MOROWALI – Suasana menunggu waktu berbuka puasa dimanfaatkan secara produktif oleh para pekerja transportasi di Kabupaten Morowali.
Melalui kegiatan sosialisasi yang digelar BPJS Ketenagakerjaan, mereka diajak memahami pentingnya perlindungan jaminan sosial ketenagakerjaan dalam menjalankan aktivitas sehari-hari yang penuh risiko.
Kegiatan yang berlangsung di Aula Terminal Bungku Tengah pada 11 Maret 2026 ini terselenggara atas kerja sama BPJS Ketenagakerjaan Kabupaten Morowali dengan Dinas Perhubungan setempat.
Peserta yang hadir berasal dari berbagai kalangan pekerja transportasi, baik online maupun konvensional.
Kepala Kantor BPJS Ketenagakerjaan Morowali, Makmur, dalam pemaparannya menegaskan bahwa jaminan sosial ketenagakerjaan merupakan hak dasar setiap pekerja, tanpa terkecuali.
“Jaminan sosial adalah hak dasar yang harus kita berikan kepada masyarakat pekerja, termasuk sektor transportasi yang memiliki risiko kerja cukup tinggi,” ujarnya.
Ia menjelaskan, melalui kepesertaan BPJS Ketenagakerjaan, pekerja akan mendapatkan perlindungan dari berbagai risiko, mulai dari kecelakaan kerja, kematian, hingga jaminan hari tua.
Perlindungan ini diharapkan mampu memberikan rasa aman sekaligus meningkatkan kesejahteraan pekerja dan keluarganya.
Menariknya, dalam kesempatan tersebut juga disampaikan program keringanan iuran berupa diskon sebesar 50 persen bagi pekerja sektor transportasi yang berlaku hingga Maret 2027.
Dengan adanya program ini, pekerja dapat memperoleh manfaat perlindungan maksimal dengan beban iuran yang lebih ringan.
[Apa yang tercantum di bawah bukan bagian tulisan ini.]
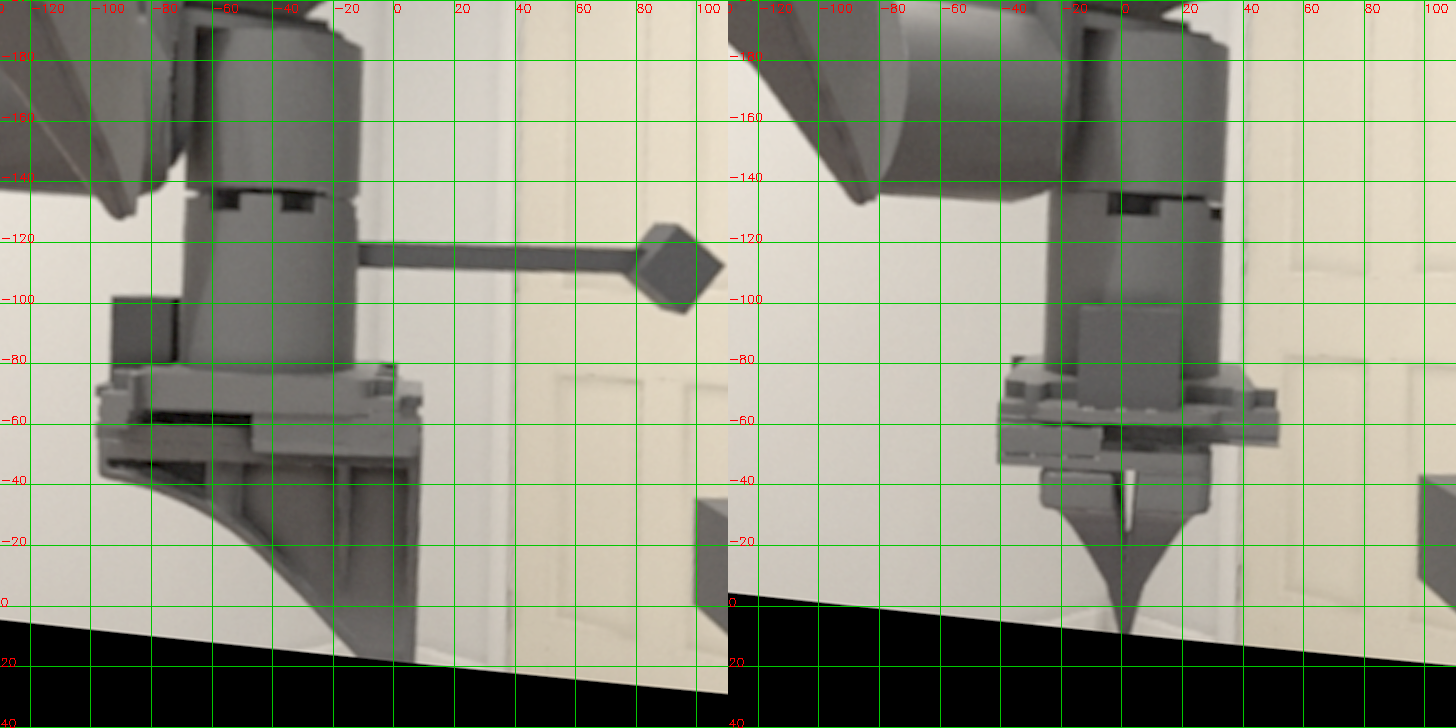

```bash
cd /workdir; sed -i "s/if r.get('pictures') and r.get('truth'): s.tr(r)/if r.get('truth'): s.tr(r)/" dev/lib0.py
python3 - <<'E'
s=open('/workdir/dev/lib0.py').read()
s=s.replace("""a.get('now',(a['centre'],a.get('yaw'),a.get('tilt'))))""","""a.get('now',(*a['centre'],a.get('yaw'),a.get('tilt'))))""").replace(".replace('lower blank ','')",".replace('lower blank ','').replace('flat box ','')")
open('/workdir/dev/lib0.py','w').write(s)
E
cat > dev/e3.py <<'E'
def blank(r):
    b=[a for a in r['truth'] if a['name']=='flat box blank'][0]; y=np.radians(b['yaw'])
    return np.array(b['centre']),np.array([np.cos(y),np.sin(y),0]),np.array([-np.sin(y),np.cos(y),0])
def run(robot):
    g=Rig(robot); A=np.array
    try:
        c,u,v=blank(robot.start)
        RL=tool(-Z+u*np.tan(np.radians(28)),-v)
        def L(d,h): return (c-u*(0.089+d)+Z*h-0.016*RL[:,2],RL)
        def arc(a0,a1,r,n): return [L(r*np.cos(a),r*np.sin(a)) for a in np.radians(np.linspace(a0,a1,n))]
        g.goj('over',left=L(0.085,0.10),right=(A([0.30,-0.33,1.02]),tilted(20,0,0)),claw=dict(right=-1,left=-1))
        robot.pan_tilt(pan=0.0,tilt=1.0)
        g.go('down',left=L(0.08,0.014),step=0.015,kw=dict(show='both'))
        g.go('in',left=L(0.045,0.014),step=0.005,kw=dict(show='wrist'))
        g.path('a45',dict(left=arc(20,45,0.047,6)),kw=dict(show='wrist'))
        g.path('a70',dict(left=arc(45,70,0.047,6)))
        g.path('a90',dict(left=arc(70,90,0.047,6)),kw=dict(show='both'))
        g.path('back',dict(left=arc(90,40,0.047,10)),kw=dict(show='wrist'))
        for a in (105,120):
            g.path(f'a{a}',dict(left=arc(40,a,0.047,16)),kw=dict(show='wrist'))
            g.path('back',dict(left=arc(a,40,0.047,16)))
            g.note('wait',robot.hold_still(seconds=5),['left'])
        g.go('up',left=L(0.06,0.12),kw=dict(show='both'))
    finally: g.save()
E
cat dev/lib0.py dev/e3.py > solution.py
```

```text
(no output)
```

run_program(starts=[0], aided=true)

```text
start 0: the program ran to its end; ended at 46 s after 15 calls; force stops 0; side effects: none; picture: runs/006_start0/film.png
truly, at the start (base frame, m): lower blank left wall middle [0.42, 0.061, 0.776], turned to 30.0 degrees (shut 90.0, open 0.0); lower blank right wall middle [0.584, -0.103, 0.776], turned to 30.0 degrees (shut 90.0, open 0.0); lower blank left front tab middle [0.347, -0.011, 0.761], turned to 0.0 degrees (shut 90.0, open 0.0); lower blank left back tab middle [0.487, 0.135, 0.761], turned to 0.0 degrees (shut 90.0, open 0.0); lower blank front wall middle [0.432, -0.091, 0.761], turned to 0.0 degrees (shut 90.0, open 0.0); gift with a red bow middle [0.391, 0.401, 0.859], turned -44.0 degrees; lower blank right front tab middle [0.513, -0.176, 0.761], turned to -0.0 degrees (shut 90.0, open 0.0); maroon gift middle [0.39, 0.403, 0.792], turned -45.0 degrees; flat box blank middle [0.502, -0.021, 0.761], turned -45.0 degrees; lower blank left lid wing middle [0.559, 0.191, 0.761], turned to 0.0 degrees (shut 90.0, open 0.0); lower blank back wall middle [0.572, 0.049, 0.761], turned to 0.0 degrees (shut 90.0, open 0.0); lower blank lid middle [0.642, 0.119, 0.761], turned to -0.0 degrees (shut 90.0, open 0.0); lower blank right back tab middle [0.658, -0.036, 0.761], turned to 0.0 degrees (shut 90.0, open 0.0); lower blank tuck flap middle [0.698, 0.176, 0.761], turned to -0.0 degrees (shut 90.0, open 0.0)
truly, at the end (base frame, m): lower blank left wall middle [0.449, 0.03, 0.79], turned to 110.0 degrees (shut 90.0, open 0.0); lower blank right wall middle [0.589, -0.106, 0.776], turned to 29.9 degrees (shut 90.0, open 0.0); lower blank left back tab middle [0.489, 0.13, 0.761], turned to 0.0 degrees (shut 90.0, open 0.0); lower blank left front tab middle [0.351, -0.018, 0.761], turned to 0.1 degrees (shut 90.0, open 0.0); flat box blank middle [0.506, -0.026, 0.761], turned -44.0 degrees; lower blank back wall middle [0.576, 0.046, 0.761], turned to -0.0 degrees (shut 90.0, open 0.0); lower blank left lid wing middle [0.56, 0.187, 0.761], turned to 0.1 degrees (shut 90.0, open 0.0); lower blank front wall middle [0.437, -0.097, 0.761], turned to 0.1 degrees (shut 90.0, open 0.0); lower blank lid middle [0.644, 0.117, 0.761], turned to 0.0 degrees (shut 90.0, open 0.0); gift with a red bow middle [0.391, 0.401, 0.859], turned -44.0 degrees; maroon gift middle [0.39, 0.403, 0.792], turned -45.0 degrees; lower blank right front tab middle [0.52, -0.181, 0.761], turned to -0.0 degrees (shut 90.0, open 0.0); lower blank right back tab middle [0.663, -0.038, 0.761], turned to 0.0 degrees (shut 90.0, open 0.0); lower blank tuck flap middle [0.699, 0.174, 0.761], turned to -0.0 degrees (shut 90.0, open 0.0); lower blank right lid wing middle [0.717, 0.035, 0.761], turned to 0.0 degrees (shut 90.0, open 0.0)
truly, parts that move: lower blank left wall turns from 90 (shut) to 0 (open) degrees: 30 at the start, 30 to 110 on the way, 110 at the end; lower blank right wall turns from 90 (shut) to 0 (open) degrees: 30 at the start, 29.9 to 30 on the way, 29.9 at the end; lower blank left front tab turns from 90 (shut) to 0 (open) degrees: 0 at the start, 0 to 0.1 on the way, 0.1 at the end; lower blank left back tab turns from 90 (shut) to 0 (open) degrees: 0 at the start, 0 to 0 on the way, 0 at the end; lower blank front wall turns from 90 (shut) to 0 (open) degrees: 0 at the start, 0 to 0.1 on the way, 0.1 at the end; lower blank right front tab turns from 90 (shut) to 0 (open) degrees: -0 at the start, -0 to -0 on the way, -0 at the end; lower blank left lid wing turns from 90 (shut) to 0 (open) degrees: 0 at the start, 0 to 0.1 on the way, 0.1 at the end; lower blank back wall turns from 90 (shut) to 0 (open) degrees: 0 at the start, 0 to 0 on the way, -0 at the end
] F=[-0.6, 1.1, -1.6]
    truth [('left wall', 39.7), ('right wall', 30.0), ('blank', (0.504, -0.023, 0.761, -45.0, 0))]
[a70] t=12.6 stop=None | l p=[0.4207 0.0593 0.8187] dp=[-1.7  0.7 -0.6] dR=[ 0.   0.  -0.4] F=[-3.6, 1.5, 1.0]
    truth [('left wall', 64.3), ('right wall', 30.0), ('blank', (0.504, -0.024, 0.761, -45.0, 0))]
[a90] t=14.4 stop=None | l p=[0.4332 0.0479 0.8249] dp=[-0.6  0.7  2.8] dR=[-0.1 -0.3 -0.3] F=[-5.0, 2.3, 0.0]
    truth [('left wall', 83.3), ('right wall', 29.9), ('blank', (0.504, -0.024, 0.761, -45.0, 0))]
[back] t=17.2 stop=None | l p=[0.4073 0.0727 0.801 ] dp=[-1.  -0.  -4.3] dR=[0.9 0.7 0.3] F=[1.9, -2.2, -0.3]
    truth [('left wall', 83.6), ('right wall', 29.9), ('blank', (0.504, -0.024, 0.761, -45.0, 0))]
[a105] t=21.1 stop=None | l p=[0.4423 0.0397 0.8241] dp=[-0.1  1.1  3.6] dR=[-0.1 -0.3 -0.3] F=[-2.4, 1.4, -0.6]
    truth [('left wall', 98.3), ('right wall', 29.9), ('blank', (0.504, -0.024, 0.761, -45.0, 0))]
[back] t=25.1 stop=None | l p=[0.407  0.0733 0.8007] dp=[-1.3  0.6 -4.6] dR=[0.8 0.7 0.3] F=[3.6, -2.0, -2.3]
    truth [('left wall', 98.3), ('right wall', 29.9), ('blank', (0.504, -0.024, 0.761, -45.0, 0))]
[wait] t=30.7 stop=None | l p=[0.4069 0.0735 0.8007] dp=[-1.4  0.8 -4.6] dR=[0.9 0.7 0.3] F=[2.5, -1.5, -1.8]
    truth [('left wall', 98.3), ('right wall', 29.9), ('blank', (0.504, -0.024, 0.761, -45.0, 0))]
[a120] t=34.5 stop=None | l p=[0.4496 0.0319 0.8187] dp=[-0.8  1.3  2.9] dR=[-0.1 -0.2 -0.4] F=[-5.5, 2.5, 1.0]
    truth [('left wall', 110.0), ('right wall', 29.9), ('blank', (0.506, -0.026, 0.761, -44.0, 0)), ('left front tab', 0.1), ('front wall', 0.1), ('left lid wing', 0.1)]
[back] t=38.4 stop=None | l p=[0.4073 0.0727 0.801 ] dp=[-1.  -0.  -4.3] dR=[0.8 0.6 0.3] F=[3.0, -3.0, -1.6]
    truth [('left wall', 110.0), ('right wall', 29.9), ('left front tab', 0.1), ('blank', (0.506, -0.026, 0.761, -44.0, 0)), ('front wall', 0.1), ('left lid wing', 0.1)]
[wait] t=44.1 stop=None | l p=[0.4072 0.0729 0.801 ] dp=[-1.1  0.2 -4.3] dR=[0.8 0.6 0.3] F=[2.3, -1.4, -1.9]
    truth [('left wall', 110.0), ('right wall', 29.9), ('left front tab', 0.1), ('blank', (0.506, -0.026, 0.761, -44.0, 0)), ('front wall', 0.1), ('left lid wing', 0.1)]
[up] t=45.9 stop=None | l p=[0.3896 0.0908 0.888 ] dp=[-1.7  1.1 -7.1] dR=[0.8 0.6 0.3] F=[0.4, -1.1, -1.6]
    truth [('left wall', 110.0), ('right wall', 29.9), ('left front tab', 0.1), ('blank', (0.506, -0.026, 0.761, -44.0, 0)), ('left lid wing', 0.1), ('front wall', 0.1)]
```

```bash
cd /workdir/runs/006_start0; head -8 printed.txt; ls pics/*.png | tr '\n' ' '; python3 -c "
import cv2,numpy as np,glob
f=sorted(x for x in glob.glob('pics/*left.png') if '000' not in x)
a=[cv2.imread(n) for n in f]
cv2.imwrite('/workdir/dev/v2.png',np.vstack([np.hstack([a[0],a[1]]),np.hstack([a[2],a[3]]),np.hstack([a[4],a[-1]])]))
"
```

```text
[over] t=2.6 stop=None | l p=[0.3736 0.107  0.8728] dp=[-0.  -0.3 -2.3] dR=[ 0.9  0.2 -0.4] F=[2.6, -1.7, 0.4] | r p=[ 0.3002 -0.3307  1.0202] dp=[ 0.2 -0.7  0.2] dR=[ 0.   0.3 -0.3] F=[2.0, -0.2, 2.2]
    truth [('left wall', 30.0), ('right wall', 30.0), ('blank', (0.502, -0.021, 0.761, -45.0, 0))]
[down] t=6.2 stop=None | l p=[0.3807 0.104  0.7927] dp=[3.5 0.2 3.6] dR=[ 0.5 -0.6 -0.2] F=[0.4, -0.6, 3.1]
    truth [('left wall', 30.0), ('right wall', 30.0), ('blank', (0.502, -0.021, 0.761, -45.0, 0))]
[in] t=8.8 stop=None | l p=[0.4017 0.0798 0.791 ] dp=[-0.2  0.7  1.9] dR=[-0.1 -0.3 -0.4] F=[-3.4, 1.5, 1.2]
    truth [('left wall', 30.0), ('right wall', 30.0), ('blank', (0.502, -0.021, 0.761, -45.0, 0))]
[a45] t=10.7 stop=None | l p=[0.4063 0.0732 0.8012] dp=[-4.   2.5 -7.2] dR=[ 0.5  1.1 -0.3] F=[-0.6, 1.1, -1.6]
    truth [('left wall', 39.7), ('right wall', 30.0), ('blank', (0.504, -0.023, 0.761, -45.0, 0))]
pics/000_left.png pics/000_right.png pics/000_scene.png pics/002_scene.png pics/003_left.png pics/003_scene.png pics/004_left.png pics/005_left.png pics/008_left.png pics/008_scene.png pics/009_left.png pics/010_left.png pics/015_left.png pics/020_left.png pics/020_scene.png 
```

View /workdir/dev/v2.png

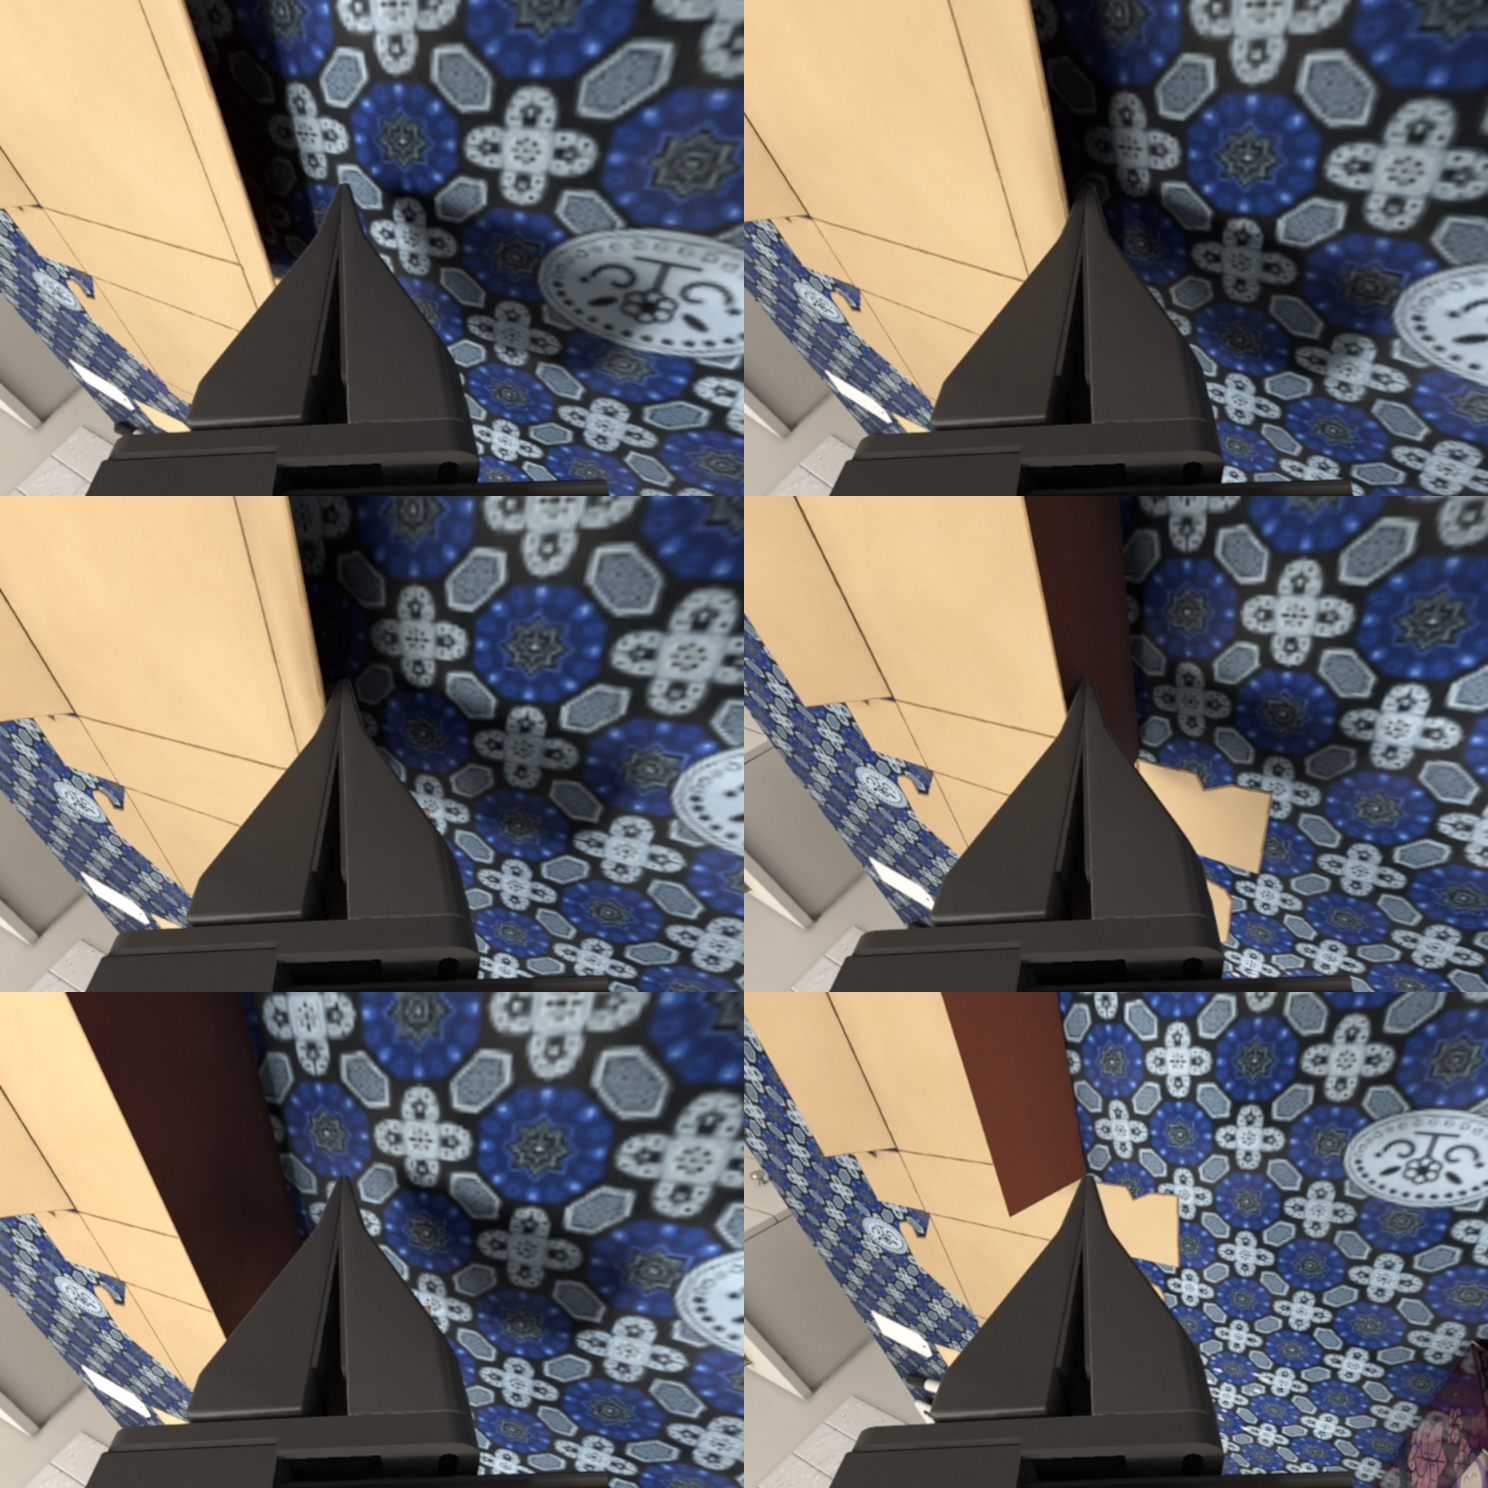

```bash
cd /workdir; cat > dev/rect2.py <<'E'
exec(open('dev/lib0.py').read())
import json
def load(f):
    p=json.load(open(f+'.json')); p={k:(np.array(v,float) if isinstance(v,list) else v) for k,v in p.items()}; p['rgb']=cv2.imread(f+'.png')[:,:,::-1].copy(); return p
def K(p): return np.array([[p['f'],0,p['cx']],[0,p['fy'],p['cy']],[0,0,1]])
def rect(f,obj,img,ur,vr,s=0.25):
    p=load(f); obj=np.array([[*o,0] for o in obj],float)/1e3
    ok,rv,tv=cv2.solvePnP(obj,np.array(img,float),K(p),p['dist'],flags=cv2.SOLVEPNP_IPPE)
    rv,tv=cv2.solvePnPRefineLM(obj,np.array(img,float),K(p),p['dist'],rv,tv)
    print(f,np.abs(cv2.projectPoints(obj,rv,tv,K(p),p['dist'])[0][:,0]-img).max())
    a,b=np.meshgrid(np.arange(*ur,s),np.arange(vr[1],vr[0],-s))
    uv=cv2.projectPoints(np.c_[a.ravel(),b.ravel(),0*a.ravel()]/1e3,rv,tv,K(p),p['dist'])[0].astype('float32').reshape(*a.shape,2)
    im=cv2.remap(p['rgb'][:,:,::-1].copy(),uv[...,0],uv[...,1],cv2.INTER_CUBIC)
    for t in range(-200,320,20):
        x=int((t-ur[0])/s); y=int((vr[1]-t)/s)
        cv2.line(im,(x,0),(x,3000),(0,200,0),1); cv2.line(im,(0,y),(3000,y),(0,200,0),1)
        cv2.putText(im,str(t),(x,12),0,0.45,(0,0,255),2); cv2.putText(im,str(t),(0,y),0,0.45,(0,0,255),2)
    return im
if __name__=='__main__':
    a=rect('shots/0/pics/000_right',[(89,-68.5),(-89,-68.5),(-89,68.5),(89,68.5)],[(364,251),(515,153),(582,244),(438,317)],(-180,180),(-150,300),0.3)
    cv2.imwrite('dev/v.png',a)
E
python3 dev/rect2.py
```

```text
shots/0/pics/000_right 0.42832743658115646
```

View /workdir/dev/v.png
Program tersebut diharapkan menjadi pendorong meningkatnya jumlah peserta, khususnya bagi pekerja transportasi yang selama ini belum terdaftar dalam program jaminan sosial ketenagakerjaan.
“Kegiatan ini diharapkan dapat mendorong lebih banyak pekerja transportasi di Kabupaten Morowali untuk mendaftarkan diri, sehingga tercipta perlindungan tenaga kerja yang lebih luas dan berkelanjutan,” tutup Makmur.